She had no guarantees that they would be anything more than what they already were, and that aside, being more than that wasn't what she wanted, anyway. This Doctor was different from the one that she had known, in so many ways. If she got together with this one, even as unlikely as it was, it would be like she was replacing her Doctor.
She didn't want that.
She didn't want this, either.
"I'm sorry," she told Jack, pushing him off of herself.
"Hey," he said, and she looked over to see the reassurance on his face. "It's fine. Like I said, no harm, no foul."
She barely smiled. "You really are a diamond in the rough, you know that?"
"Look who's talking," he said, and his eyes flicked down to her lips, probably simply out of habit and not out of any intention of actually doing anything.
Still, it wouldn't do to tempt fate, and she quickly stood, walking from the room and putting Jack behind her.
Or trying to, anyway.
"Sparkles," he said, and she raised her eyebrows, looking back at him. He wasn't looking at her. "What you said, about sometimes people needing to be in pain to make the universe go round." He looked back at her. "I don't think it's as simple as that."
She smiled sadly. "Good night, Jack."
"No, Sparkles, listen," he said, and she looked down at the floor, but she didn't exit the room. "It's not that people need to feel pain to make the universe go round. They just need to be alive for that to happen." He shrugged. "Sometimes, pain is just a byproduct of being alive. That doesn't mean that pain is a necessary evil, because it's not morally good or bad. Sometimes, it just is." He smiled. "For what it's worth."
"Well," she said, patting the door jamb. "Thank you." She searched the ground, looking over at him as she raised her eyebrows. "For what it's worth."

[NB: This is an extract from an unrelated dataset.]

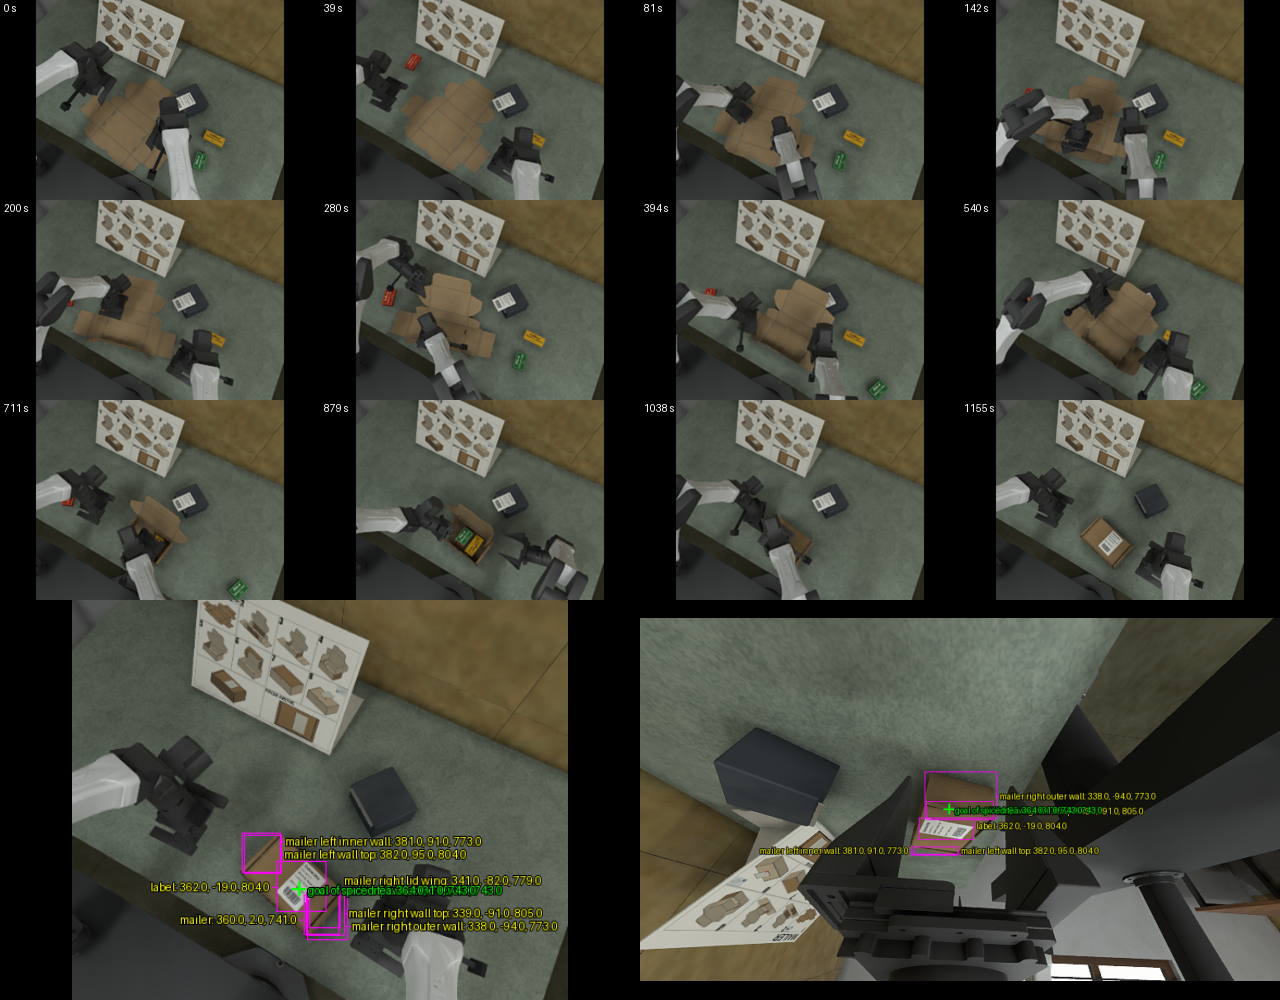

He leaned over the couch, probably doing his best to look as enticing as possible before she disappeared forever from the night and the bubble of possibility that it had created.
"Good night, Sparkles."
"Good night… Fortune Cookie."
He laughed at that, and she laughed too before she turned from the room, leaving him behind.
He'd be gone from the Tardis just a few short weeks later, but he'd never leave her mind. Not completely.

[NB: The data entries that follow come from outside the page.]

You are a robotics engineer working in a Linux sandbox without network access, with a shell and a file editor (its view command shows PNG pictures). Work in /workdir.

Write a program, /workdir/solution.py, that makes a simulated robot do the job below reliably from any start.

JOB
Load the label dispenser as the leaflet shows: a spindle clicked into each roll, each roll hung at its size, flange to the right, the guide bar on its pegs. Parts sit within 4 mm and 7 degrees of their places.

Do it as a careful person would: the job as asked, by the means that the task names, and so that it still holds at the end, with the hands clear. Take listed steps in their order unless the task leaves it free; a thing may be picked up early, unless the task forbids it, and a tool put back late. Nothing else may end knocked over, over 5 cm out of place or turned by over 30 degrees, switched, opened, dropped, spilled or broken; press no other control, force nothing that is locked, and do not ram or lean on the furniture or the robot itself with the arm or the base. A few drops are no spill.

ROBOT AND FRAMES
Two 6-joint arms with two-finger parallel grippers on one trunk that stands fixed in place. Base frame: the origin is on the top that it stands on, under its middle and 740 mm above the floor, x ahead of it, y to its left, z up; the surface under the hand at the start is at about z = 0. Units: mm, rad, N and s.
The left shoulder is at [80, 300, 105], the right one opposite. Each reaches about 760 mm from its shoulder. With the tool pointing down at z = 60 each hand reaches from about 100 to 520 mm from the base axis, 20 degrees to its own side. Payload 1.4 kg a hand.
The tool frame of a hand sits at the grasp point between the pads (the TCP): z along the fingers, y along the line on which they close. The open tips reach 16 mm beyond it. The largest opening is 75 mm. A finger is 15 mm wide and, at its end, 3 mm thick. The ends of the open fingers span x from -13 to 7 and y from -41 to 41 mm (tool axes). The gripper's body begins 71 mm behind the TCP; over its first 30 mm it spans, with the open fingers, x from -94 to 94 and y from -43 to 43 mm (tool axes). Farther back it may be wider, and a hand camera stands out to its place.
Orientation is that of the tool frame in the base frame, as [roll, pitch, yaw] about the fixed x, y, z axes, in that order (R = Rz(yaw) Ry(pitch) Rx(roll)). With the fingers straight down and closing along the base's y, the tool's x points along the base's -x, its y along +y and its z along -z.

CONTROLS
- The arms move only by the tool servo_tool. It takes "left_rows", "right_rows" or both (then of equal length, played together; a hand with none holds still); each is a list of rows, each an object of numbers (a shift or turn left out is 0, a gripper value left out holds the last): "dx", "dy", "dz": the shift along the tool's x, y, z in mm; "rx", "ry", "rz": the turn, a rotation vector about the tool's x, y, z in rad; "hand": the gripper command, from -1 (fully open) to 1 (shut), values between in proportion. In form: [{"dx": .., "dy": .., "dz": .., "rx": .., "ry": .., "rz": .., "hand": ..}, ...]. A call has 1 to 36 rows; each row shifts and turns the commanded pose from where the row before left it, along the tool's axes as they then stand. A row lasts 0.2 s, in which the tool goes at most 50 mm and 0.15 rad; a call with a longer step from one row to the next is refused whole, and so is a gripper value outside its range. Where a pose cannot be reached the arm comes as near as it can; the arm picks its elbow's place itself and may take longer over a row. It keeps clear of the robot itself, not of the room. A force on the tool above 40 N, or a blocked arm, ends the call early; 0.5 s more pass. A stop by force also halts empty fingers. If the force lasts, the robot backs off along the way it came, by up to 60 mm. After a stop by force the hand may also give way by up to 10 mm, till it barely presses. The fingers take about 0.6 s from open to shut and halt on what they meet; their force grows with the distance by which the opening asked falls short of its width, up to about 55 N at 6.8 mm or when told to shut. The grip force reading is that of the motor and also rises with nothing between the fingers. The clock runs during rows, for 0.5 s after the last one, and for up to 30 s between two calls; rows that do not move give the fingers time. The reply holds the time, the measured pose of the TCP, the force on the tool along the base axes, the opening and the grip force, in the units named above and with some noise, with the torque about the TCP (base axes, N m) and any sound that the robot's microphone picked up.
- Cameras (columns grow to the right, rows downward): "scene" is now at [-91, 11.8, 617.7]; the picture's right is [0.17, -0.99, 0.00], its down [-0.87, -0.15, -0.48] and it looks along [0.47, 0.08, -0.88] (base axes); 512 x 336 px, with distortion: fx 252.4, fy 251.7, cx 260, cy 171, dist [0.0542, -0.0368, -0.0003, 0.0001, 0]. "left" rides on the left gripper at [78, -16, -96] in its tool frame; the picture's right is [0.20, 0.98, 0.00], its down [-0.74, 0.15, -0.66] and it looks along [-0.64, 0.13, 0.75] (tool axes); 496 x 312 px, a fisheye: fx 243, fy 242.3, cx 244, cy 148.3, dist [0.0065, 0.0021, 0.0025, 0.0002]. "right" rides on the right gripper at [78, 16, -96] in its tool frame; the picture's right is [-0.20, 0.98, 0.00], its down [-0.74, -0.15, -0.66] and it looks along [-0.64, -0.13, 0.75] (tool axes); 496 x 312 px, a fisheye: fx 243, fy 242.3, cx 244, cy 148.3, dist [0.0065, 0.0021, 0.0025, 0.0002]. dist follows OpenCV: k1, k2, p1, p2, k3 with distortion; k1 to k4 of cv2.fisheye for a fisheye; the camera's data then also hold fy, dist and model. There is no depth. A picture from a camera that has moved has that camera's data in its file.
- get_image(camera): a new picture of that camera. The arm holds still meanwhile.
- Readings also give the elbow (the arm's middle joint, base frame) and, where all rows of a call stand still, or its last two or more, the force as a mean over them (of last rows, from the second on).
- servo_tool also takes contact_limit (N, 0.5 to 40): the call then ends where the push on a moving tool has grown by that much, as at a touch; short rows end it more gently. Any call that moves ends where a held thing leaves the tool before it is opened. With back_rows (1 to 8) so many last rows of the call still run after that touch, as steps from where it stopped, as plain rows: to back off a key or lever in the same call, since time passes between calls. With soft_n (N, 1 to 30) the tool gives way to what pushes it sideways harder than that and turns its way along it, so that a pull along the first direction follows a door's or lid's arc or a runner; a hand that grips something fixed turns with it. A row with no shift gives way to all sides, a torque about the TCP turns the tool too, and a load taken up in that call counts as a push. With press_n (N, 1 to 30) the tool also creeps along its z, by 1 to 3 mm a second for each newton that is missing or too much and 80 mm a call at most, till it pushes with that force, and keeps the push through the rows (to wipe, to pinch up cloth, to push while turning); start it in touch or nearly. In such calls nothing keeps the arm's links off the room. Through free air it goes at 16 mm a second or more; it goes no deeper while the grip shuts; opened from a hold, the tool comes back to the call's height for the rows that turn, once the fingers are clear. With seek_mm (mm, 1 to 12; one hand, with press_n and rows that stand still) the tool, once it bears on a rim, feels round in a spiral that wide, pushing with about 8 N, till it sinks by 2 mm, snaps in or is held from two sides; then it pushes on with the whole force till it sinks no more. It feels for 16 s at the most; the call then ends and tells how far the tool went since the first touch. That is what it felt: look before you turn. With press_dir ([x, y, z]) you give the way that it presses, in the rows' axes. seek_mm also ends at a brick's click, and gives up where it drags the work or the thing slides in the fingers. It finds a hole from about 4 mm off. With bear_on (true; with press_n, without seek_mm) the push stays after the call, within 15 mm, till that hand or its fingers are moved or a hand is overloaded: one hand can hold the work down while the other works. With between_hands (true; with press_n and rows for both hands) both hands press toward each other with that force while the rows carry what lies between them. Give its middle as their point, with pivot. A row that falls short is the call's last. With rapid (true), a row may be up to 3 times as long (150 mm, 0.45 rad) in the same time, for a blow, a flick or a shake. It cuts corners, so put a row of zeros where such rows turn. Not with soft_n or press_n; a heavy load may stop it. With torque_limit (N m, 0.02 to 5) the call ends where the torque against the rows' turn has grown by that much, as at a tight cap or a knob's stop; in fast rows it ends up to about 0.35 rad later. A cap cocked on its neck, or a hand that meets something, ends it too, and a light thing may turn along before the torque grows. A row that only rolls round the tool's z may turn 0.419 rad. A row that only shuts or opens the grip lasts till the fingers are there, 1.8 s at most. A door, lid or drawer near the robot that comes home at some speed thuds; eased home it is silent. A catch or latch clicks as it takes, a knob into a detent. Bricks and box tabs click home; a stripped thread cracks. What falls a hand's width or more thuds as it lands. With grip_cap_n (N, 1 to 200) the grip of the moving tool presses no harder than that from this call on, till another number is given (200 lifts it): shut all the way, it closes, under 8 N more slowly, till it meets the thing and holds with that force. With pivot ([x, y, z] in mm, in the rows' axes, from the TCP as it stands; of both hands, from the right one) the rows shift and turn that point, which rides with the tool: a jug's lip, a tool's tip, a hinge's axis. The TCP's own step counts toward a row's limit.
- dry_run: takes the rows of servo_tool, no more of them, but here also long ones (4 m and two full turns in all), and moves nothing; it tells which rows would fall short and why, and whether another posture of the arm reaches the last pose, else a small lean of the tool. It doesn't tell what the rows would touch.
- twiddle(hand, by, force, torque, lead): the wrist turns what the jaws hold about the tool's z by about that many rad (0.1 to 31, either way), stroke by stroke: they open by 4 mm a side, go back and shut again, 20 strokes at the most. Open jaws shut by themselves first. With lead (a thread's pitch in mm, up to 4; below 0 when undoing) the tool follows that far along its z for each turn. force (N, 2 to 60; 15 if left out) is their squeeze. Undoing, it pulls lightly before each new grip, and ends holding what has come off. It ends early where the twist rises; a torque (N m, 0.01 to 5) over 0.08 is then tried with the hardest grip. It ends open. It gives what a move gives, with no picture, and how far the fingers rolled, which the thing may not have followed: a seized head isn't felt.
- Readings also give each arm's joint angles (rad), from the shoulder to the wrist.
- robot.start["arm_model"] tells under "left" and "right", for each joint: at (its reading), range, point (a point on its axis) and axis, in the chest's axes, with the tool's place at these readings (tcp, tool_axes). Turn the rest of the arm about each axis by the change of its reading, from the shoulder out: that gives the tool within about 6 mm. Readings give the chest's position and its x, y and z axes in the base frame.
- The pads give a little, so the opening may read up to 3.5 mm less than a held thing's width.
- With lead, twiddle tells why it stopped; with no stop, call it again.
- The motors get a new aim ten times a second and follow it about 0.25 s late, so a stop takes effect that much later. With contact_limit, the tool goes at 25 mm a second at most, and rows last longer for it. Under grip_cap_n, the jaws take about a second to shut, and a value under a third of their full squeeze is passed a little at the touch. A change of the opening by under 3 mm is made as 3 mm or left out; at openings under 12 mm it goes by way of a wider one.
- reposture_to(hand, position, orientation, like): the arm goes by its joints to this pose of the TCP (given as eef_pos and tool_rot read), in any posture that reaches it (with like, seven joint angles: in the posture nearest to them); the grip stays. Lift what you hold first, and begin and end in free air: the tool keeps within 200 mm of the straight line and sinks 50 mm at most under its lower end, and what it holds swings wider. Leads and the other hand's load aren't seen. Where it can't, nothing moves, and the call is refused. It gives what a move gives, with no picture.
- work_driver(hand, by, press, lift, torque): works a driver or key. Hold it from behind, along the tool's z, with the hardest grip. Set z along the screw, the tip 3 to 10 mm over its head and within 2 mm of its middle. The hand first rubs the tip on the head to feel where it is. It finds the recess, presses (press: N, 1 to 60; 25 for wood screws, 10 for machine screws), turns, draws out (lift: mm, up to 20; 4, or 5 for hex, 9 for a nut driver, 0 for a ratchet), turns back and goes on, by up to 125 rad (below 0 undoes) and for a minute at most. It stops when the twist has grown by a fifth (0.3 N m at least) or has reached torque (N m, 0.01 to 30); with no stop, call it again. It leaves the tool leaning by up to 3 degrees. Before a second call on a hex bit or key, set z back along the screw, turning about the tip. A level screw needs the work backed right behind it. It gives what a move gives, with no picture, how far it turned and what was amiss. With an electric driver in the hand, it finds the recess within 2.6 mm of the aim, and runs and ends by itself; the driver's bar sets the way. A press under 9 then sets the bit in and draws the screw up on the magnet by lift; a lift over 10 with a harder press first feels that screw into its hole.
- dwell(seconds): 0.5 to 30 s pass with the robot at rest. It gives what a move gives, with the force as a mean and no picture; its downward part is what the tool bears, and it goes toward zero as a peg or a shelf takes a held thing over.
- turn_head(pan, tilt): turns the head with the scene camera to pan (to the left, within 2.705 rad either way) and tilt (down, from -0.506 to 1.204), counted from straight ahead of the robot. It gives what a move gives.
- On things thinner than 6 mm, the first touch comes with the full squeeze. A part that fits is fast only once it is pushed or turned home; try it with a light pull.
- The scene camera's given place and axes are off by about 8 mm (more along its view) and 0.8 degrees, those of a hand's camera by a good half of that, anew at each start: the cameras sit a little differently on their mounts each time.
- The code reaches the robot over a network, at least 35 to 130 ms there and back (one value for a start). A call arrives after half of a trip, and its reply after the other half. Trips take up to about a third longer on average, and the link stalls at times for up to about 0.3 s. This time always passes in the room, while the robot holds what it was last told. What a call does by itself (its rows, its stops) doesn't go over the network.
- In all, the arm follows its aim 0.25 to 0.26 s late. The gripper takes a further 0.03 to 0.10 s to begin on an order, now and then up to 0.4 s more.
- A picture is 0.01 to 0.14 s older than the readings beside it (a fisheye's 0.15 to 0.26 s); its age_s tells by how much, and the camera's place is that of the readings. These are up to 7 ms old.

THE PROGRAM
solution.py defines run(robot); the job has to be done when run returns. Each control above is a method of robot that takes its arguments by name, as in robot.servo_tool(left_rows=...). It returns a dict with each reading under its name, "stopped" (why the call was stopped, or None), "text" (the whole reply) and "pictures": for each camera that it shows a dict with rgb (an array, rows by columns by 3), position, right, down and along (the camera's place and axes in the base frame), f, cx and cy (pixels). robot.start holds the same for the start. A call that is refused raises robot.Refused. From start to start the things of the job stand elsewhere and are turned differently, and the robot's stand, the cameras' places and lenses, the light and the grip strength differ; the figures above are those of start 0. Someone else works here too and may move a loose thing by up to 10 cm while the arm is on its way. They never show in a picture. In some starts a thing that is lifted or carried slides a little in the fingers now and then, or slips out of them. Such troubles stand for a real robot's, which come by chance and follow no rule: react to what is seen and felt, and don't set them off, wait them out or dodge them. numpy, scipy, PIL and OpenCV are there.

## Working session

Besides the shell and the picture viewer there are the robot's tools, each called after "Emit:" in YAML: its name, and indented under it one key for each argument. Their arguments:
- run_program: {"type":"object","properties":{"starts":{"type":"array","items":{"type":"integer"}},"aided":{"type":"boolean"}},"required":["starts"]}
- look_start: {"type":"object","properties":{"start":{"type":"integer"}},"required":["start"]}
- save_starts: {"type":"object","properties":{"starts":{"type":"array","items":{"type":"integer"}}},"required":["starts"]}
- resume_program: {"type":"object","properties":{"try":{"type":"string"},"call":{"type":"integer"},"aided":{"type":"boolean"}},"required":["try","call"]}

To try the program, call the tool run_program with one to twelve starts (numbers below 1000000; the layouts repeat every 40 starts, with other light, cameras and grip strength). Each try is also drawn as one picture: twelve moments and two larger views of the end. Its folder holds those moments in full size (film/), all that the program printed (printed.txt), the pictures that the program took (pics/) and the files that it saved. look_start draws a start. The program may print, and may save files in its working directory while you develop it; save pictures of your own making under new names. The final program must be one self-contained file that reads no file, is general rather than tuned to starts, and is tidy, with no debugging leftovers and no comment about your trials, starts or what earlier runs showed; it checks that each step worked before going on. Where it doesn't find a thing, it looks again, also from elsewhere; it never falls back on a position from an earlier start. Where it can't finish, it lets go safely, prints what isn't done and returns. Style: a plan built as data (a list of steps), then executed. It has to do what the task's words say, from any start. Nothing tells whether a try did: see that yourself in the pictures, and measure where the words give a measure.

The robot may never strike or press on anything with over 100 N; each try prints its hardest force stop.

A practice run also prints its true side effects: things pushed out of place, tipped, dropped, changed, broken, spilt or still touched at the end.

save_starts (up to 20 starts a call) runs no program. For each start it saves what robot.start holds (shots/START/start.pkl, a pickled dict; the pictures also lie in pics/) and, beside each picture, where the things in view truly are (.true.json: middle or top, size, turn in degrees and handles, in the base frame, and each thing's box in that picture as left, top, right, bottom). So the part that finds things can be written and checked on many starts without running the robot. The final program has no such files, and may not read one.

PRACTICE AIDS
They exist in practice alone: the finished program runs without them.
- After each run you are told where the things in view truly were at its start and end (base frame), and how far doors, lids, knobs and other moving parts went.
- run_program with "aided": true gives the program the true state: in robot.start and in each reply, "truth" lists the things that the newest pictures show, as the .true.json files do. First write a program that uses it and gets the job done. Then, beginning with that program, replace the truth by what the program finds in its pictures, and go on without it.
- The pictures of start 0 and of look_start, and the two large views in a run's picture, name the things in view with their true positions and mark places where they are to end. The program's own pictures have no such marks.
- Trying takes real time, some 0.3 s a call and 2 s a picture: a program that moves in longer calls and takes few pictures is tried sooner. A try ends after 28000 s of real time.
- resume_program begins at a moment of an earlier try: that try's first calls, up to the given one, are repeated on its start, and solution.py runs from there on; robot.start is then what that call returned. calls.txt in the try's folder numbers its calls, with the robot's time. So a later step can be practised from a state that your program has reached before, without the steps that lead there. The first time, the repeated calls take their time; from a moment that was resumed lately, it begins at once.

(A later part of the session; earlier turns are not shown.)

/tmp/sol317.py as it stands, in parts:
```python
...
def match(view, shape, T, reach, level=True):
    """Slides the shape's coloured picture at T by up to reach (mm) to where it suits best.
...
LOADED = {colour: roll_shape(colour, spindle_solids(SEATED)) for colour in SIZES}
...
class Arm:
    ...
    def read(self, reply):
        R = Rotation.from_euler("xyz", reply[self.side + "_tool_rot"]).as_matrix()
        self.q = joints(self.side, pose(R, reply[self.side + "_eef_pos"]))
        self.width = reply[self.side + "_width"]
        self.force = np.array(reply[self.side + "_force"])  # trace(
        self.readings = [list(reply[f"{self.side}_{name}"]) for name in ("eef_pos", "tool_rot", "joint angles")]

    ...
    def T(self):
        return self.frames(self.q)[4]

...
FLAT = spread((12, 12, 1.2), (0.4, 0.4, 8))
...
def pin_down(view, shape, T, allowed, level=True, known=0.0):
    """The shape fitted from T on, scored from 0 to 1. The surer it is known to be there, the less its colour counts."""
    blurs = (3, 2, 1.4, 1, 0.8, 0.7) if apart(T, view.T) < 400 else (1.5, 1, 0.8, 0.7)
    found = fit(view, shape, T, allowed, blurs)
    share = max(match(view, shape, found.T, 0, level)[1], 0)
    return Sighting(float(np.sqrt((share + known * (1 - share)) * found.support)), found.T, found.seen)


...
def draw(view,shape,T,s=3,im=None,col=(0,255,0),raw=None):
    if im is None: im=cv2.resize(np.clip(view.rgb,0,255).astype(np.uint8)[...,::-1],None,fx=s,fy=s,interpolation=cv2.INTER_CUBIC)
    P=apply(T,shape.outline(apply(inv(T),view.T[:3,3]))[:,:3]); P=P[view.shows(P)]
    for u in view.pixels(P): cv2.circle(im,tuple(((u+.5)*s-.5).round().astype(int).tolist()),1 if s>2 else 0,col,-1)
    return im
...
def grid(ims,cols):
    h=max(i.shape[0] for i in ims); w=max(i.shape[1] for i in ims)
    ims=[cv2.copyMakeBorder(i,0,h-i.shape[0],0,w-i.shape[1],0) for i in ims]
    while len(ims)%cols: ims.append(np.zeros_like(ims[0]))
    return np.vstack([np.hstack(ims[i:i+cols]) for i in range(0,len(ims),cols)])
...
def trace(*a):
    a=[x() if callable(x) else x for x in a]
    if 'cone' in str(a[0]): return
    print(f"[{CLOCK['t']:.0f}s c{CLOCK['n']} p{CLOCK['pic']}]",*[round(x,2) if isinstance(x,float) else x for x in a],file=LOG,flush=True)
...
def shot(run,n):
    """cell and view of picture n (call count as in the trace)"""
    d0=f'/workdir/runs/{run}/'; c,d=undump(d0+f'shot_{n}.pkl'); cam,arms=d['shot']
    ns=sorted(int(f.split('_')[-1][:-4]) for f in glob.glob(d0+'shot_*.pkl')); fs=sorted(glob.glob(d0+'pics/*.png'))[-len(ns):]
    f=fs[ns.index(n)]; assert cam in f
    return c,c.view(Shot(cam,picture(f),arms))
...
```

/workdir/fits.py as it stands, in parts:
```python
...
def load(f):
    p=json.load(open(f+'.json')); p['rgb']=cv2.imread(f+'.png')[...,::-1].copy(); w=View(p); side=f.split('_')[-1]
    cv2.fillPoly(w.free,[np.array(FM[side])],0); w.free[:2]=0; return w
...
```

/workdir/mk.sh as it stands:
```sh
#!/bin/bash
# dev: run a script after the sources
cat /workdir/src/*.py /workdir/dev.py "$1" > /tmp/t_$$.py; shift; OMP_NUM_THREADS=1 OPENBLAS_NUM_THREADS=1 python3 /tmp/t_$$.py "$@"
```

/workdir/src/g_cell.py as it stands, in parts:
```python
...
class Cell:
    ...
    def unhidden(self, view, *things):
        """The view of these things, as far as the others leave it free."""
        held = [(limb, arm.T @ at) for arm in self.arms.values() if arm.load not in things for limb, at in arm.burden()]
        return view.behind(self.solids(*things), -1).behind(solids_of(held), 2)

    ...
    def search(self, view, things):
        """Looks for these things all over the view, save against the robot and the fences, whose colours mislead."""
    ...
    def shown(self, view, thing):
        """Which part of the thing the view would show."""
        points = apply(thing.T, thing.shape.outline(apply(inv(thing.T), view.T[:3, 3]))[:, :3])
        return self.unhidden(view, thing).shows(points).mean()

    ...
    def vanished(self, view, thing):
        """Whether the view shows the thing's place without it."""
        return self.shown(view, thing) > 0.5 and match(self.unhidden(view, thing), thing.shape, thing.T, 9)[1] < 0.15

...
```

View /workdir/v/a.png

But, time did trudge on, and the Doctor regenerated.
In a lot of ways, it was easier being around this Doctor. For one thing, her and Rose's dynamic shifted drastically. In those first few hours post-regeneration, Rose acted like she and Anna were old war buddies, having gone through a similar trauma. In fairness to her, it was traumatic. It was one thing to see it on television and even to mentally prepare herself for it. It was another thing entirely to see the Doctor switch from being big ears and leather jacket one second and turn into a new man the next. Jarring wasn't a good enough word to describe it, and she'd been expecting it. Rose hadn't.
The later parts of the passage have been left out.